Supply is one thing, but actually getting shots into arms is a huge undertaking for any country.
According to a review of low- and middle-income countries' readiness to implement vaccine campaigns conducted by the World Bank, 95 per cent have developed national plans and 82 per cent have worked out which groups should be vaccinated first.
However, crucial gaps remain.

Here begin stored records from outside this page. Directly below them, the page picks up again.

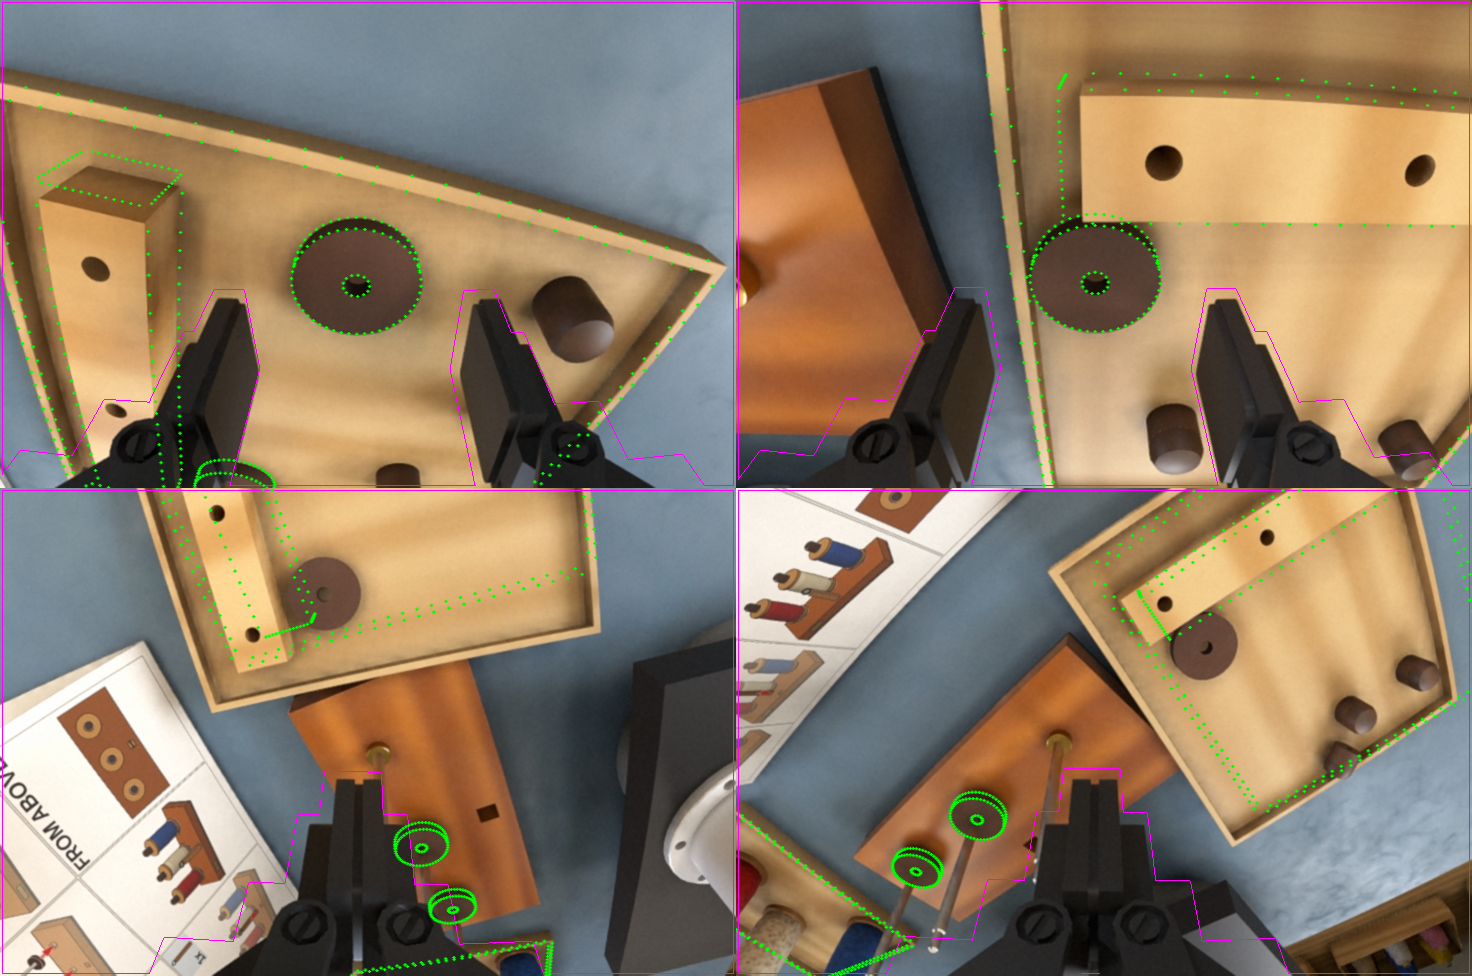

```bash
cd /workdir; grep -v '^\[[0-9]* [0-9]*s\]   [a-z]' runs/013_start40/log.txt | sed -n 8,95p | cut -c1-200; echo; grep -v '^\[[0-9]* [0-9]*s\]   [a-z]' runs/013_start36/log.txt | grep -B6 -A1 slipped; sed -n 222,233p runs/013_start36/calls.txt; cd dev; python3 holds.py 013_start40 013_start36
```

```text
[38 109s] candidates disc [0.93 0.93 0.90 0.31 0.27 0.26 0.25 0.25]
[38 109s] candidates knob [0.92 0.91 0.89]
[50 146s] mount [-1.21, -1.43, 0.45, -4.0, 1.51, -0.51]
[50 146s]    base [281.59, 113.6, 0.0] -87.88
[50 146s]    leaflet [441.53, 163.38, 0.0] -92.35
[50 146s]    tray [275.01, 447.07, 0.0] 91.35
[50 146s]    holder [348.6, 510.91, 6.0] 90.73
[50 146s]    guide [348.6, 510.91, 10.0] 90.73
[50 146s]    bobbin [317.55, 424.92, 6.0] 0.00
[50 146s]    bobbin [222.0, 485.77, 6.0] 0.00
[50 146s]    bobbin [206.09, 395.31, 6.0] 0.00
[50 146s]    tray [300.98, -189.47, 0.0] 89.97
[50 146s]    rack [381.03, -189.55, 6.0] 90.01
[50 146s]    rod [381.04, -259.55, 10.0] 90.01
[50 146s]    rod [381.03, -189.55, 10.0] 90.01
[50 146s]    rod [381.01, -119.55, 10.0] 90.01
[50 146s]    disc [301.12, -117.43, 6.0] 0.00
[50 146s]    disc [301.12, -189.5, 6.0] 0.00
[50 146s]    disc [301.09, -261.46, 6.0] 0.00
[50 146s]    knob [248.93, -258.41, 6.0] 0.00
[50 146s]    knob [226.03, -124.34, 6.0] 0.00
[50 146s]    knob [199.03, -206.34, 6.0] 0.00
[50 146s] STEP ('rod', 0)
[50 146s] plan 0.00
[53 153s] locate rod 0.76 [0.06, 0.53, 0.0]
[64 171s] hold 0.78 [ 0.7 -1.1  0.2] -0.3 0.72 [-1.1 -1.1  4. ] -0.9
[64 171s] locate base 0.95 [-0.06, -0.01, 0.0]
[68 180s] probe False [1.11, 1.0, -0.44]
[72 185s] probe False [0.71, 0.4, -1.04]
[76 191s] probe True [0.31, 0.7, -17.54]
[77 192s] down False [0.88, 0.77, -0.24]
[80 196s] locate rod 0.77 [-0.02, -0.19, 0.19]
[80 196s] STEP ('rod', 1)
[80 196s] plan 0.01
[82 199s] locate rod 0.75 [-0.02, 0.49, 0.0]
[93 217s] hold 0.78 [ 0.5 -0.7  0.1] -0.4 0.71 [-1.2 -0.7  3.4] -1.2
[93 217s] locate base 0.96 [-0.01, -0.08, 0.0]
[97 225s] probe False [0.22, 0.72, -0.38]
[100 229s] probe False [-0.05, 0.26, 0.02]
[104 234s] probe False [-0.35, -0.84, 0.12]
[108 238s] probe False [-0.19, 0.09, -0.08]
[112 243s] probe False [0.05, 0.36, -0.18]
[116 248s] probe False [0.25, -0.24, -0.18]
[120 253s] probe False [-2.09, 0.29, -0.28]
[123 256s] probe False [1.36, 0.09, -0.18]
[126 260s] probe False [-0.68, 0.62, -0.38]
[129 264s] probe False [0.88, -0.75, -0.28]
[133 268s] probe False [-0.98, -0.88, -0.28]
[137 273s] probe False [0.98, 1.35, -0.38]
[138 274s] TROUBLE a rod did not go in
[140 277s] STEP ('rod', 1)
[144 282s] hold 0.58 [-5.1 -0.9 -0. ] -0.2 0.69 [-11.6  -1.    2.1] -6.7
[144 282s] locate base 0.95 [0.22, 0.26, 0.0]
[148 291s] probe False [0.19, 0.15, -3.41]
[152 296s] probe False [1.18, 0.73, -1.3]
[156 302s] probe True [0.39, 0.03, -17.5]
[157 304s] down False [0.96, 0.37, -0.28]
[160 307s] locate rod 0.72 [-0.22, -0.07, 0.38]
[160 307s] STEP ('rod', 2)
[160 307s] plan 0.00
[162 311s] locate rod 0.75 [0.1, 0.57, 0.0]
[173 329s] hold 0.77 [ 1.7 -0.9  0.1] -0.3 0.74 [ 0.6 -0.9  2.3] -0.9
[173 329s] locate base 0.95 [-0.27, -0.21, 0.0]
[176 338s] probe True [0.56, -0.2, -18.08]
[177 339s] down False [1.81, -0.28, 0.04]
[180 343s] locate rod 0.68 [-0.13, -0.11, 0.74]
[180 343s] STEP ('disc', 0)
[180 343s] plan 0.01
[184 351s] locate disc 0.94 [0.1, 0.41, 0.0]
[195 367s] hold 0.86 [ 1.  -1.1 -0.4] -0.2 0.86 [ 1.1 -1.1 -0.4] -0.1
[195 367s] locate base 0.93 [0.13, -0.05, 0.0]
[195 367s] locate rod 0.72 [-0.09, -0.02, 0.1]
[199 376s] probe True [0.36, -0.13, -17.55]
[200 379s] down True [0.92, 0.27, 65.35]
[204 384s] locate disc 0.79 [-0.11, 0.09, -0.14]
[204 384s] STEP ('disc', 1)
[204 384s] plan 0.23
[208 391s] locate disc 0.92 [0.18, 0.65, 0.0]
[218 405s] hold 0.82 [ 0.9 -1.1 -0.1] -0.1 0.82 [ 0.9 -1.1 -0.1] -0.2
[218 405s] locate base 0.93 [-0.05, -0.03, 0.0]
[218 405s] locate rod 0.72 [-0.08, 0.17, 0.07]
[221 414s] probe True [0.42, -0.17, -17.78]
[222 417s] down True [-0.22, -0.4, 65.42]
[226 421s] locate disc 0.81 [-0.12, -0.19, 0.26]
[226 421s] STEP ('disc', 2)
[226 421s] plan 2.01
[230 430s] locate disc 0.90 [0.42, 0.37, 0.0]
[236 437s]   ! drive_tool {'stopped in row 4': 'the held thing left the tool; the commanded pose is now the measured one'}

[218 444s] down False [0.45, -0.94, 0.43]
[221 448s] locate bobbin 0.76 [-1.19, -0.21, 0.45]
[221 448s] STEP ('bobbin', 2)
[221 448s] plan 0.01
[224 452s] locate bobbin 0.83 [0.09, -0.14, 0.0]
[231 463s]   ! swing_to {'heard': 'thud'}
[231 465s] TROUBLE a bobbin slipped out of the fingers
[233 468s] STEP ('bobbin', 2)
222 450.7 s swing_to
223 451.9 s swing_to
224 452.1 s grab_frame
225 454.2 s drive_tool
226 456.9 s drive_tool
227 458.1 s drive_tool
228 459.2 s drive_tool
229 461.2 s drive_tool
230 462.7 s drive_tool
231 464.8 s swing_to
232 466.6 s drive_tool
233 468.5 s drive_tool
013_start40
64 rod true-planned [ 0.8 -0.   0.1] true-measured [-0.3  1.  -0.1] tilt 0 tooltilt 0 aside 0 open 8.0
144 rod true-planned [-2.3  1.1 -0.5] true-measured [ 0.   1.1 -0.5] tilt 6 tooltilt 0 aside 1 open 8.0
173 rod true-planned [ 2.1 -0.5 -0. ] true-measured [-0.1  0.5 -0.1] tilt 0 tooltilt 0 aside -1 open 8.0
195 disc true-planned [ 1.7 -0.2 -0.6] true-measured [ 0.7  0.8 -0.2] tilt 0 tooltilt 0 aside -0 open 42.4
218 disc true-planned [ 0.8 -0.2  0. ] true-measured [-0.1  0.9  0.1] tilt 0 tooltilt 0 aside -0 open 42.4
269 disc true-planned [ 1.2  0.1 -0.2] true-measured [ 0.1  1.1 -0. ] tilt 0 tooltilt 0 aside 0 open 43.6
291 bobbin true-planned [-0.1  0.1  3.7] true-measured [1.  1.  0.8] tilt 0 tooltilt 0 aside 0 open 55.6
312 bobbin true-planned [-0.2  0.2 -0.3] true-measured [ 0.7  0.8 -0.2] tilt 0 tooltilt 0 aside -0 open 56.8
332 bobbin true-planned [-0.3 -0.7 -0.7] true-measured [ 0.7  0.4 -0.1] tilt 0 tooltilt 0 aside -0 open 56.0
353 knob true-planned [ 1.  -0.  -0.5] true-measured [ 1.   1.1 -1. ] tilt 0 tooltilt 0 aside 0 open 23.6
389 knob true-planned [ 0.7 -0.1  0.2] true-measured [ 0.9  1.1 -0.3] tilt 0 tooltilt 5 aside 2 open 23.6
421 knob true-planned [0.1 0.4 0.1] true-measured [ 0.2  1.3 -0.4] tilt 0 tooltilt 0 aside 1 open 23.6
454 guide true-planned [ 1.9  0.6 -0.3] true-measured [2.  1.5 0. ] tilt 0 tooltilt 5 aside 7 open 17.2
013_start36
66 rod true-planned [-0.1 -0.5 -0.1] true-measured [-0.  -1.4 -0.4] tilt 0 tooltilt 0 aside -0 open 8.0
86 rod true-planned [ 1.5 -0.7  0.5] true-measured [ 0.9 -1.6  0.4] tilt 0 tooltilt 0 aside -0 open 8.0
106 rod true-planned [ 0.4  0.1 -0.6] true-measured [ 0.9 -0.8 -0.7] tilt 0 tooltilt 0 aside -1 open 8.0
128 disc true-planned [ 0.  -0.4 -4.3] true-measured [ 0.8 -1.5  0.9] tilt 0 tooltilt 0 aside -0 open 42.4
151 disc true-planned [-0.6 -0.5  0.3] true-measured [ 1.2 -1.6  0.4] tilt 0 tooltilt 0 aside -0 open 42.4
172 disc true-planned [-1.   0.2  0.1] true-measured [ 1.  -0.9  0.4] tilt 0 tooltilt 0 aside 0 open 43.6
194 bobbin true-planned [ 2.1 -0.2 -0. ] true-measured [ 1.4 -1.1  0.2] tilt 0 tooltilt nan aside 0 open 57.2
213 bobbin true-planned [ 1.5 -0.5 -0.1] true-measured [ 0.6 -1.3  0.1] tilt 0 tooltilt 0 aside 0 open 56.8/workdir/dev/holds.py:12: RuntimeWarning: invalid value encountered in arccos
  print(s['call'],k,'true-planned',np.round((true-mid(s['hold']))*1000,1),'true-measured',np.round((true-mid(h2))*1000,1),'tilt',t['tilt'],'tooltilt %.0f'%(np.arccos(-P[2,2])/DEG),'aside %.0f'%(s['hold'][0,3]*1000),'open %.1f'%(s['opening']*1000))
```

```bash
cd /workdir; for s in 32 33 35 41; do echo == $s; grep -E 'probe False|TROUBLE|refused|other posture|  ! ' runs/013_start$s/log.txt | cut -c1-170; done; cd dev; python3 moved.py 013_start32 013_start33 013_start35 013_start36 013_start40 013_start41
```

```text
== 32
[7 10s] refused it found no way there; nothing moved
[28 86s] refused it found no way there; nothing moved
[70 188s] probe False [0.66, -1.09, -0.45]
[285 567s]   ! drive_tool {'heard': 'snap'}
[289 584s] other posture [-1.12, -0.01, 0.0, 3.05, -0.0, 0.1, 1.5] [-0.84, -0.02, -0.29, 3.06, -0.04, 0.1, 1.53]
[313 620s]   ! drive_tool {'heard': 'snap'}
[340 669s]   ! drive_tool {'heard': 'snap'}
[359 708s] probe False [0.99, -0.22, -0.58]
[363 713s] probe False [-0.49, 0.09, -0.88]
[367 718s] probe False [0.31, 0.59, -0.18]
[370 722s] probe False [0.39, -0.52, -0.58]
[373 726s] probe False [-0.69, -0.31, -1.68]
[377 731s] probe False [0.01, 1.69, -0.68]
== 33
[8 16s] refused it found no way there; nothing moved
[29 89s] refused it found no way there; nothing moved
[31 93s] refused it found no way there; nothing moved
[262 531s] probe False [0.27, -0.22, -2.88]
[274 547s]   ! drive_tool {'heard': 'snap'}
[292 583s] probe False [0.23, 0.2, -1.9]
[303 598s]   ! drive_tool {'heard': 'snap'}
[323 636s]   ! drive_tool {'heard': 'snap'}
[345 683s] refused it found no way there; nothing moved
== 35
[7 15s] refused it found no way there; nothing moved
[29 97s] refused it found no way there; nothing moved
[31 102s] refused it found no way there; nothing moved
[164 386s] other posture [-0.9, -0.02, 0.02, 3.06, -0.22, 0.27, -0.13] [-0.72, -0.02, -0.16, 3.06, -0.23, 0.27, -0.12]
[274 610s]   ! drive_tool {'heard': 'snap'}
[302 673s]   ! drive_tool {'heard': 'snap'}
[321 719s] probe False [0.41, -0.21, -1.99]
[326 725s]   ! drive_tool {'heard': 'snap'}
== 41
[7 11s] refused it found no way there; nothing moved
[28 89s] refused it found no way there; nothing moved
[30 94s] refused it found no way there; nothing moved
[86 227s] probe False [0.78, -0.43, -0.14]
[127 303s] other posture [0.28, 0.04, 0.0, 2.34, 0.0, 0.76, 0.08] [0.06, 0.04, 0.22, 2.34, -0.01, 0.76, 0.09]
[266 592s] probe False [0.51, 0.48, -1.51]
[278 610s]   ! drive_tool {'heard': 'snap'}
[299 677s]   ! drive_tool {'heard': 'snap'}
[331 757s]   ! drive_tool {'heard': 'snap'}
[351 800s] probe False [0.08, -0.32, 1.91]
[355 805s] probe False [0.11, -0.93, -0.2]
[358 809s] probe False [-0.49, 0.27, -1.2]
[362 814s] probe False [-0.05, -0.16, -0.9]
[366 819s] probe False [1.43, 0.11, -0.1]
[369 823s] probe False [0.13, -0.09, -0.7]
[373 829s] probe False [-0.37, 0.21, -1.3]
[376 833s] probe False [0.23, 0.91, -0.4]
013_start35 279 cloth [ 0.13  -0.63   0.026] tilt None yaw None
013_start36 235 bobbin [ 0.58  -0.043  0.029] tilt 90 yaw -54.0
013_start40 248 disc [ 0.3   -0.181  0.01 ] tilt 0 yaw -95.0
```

Only 59 per cent have plans to train vaccinators and less than half (48 per cent) have implemented communications strategies to encourage people to take up vaccines.
While low- and middle-income countries are used to delivering childhood vaccines, so have cold chain systems in place, a mass vaccine campaign for adults is a very different beast, says Mamta Murthi, vice president for human development at the World Bank.
"This is a very different population – adults may be at work, at home, they may be unwilling to travel or not be able to come to vaccine centres," she says.
Countries such as Rwanda, Ghana and Kenya have so far run successful campaigns with the tiny amount of supply they have.
But no developing country has begun vaccinating at scale – and this is where any problems are likely to become apparent. "You only truly road-test a system when it has a big throughput," she says.
Vaccine hesitancy has also reared its head, with concerns around rare blood clots linked to the AstraZeneca and J&J vaccines hitting public confidence in Africa.
The Democratic Republic of Congo sent 1.3m unwanted doses to countries including Togo and Senegal before they expired in late June, while Malawi destroyed 20,000 unused shots last month as hesitancy hit rollout.
"There were some assumptions in the public health community that this is such a bad pandemic... that this will change people's minds if they were ever hesitant about vaccines," Professor Heidi Larson, director of the Vaccine Confidence Project, told a Devex event.
"Well, it hasn't really – in fact, the groups and the questioning around vaccines and some of the anti sentiments have actually escalated."
There are also growing concerns that the AstraZeneca and J&J vaccines may be viewed as the "cheap relation" compared to the new mRNA vaccines produced by Pfizer and Moderna.
Given the former make up the bulk of Covax's supply and are far easier to distribute in the developing world, this is a substantial hurdle.
"The AstraZeneca row has significantly impacted confidence – not just across Africa, but around the world," says Dr Ayoade Alakija, co-chair of the Africa Union Vaccine Delivery Alliance. "But there is no choice here [to pick a different vaccine]."
However, back in Kumasi, Nyarko says it is supply rather than confidence that is currently undermining his district's rollout. And with no clear picture on when more shots will arrive, he's left with few options.
"All we can do for now is pray that Ghana can secure another batch," he says. "We are praying that the UK and Europe will help us."